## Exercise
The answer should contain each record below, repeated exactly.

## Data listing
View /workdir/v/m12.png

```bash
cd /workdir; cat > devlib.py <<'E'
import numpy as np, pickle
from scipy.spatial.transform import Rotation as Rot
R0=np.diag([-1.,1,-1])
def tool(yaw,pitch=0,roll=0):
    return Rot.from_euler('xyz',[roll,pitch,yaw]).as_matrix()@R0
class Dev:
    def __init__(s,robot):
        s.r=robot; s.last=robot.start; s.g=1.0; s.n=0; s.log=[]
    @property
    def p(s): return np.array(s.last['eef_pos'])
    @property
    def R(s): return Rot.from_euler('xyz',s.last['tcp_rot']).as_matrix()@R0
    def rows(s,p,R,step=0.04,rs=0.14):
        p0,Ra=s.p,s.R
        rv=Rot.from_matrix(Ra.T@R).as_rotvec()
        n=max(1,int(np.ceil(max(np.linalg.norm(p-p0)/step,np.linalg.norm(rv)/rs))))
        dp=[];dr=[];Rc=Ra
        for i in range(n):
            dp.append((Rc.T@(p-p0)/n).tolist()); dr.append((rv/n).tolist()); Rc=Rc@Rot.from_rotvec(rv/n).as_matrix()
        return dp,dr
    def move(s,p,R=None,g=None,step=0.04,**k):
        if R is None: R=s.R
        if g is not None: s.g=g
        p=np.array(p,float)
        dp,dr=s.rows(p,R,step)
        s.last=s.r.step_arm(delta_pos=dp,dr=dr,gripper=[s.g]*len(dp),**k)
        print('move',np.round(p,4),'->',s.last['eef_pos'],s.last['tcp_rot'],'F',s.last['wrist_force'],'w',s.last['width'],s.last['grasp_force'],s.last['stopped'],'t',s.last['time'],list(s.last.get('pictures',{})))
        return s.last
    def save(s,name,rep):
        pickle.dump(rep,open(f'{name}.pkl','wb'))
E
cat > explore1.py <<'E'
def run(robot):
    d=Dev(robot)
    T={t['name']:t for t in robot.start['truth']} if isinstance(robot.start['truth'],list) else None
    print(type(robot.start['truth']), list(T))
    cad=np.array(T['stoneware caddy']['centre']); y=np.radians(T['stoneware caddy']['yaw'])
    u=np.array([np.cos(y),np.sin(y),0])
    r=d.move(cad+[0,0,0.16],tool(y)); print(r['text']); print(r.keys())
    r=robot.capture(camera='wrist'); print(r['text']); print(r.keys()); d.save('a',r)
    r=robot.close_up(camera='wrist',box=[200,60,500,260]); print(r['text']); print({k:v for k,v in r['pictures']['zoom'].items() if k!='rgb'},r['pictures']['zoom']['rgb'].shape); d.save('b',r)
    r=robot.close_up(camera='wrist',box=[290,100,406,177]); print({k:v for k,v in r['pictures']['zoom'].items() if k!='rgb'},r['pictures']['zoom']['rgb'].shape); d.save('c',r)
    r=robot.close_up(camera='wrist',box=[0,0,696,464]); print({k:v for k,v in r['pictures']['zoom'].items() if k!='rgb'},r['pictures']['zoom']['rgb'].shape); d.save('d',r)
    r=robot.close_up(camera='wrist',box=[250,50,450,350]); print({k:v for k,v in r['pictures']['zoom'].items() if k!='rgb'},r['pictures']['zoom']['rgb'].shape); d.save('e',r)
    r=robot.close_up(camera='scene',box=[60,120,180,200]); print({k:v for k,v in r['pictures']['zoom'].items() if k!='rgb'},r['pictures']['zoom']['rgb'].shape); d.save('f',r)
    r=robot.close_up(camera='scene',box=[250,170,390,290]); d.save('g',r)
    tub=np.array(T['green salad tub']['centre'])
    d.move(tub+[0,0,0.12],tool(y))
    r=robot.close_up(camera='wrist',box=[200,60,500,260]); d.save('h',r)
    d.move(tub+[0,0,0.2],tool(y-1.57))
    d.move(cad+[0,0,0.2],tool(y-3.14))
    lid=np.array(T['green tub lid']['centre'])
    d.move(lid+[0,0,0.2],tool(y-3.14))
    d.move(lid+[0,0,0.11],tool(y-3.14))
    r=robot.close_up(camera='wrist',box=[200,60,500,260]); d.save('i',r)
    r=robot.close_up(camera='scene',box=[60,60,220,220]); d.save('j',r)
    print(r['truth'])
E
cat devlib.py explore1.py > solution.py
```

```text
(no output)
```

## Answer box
View /workdir/v/m12.png

```bash
cd /workdir; cat > devlib.py <<'E'
import numpy as np, pickle
from scipy.spatial.transform import Rotation as Rot
R0=np.diag([-1.,1,-1])
def tool(yaw,pitch=0,roll=0):
    return Rot.from_euler('xyz',[roll,pitch,yaw]).as_matrix()@R0
class Dev:
    def __init__(s,robot):
        s.r=robot; s.last=robot.start; s.g=1.0; s.n=0; s.log=[]
    @property
    def p(s): return np.array(s.last['eef_pos'])
    @property
    def R(s): return Rot.from_euler('xyz',s.last['tcp_rot']).as_matrix()@R0
    def rows(s,p,R,step=0.04,rs=0.14):
        p0,Ra=s.p,s.R
        rv=Rot.from_matrix(Ra.T@R).as_rotvec()
        n=max(1,int(np.ceil(max(np.linalg.norm(p-p0)/step,np.linalg.norm(rv)/rs))))
        dp=[];dr=[];Rc=Ra
        for i in range(n):
            dp.append((Rc.T@(p-p0)/n).tolist()); dr.append((rv/n).tolist()); Rc=Rc@Rot.from_rotvec(rv/n).as_matrix()
        return dp,dr
    def move(s,p,R=None,g=None,step=0.04,**k):
        if R is None: R=s.R
        if g is not None: s.g=g
        p=np.array(p,float)
        dp,dr=s.rows(p,R,step)
        s.last=s.r.step_arm(delta_pos=dp,dr=dr,gripper=[s.g]*len(dp),**k)
        print('move',np.round(p,4),'->',s.last['eef_pos'],s.last['tcp_rot'],'F',s.last['wrist_force'],'w',s.last['width'],s.last['grasp_force'],s.last['stopped'],'t',s.last['time'],list(s.last.get('pictures',{})))
        return s.last
    def save(s,name,rep):
        pickle.dump(rep,open(f'{name}.pkl','wb'))
E
cat > explore1.py <<'E'
def run(robot):
    d=Dev(robot)
    T={t['name']:t for t in robot.start['truth']} if isinstance(robot.start['truth'],list) else None
    print(type(robot.start['truth']), list(T))
    cad=np.array(T['stoneware caddy']['centre']); y=np.radians(T['stoneware caddy']['yaw'])
    u=np.array([np.cos(y),np.sin(y),0])
    r=d.move(cad+[0,0,0.16],tool(y)); print(r['text']); print(r.keys())
    r=robot.capture(camera='wrist'); print(r['text']); print(r.keys()); d.save('a',r)
    r=robot.close_up(camera='wrist',box=[200,60,500,260]); print(r['text']); print({k:v for k,v in r['pictures']['zoom'].items() if k!='rgb'},r['pictures']['zoom']['rgb'].shape); d.save('b',r)
    r=robot.close_up(camera='wrist',box=[290,100,406,177]); print({k:v for k,v in r['pictures']['zoom'].items() if k!='rgb'},r['pictures']['zoom']['rgb'].shape); d.save('c',r)
    r=robot.close_up(camera='wrist',box=[0,0,696,464]); print({k:v for k,v in r['pictures']['zoom'].items() if k!='rgb'},r['pictures']['zoom']['rgb'].shape); d.save('d',r)
    r=robot.close_up(camera='wrist',box=[250,50,450,350]); print({k:v for k,v in r['pictures']['zoom'].items() if k!='rgb'},r['pictures']['zoom']['rgb'].shape); d.save('e',r)
    r=robot.close_up(camera='scene',box=[60,120,180,200]); print({k:v for k,v in r['pictures']['zoom'].items() if k!='rgb'},r['pictures']['zoom']['rgb'].shape); d.save('f',r)
    r=robot.close_up(camera='scene',box=[250,170,390,290]); d.save('g',r)
    tub=np.array(T['green salad tub']['centre'])
    d.move(tub+[0,0,0.12],tool(y))
    r=robot.close_up(camera='wrist',box=[200,60,500,260]); d.save('h',r)
    d.move(tub+[0,0,0.2],tool(y-1.57))
    d.move(cad+[0,0,0.2],tool(y-3.14))
    lid=np.array(T['green tub lid']['centre'])
    d.move(lid+[0,0,0.2],tool(y-3.14))
    d.move(lid+[0,0,0.11],tool(y-3.14))
    r=robot.close_up(camera='wrist',box=[200,60,500,260]); d.save('i',r)
    r=robot.close_up(camera='scene',box=[60,60,220,220]); d.save('j',r)
    print(r['truth'])
E
cat devlib.py explore1.py > solution.py
```

```text
(no output)
```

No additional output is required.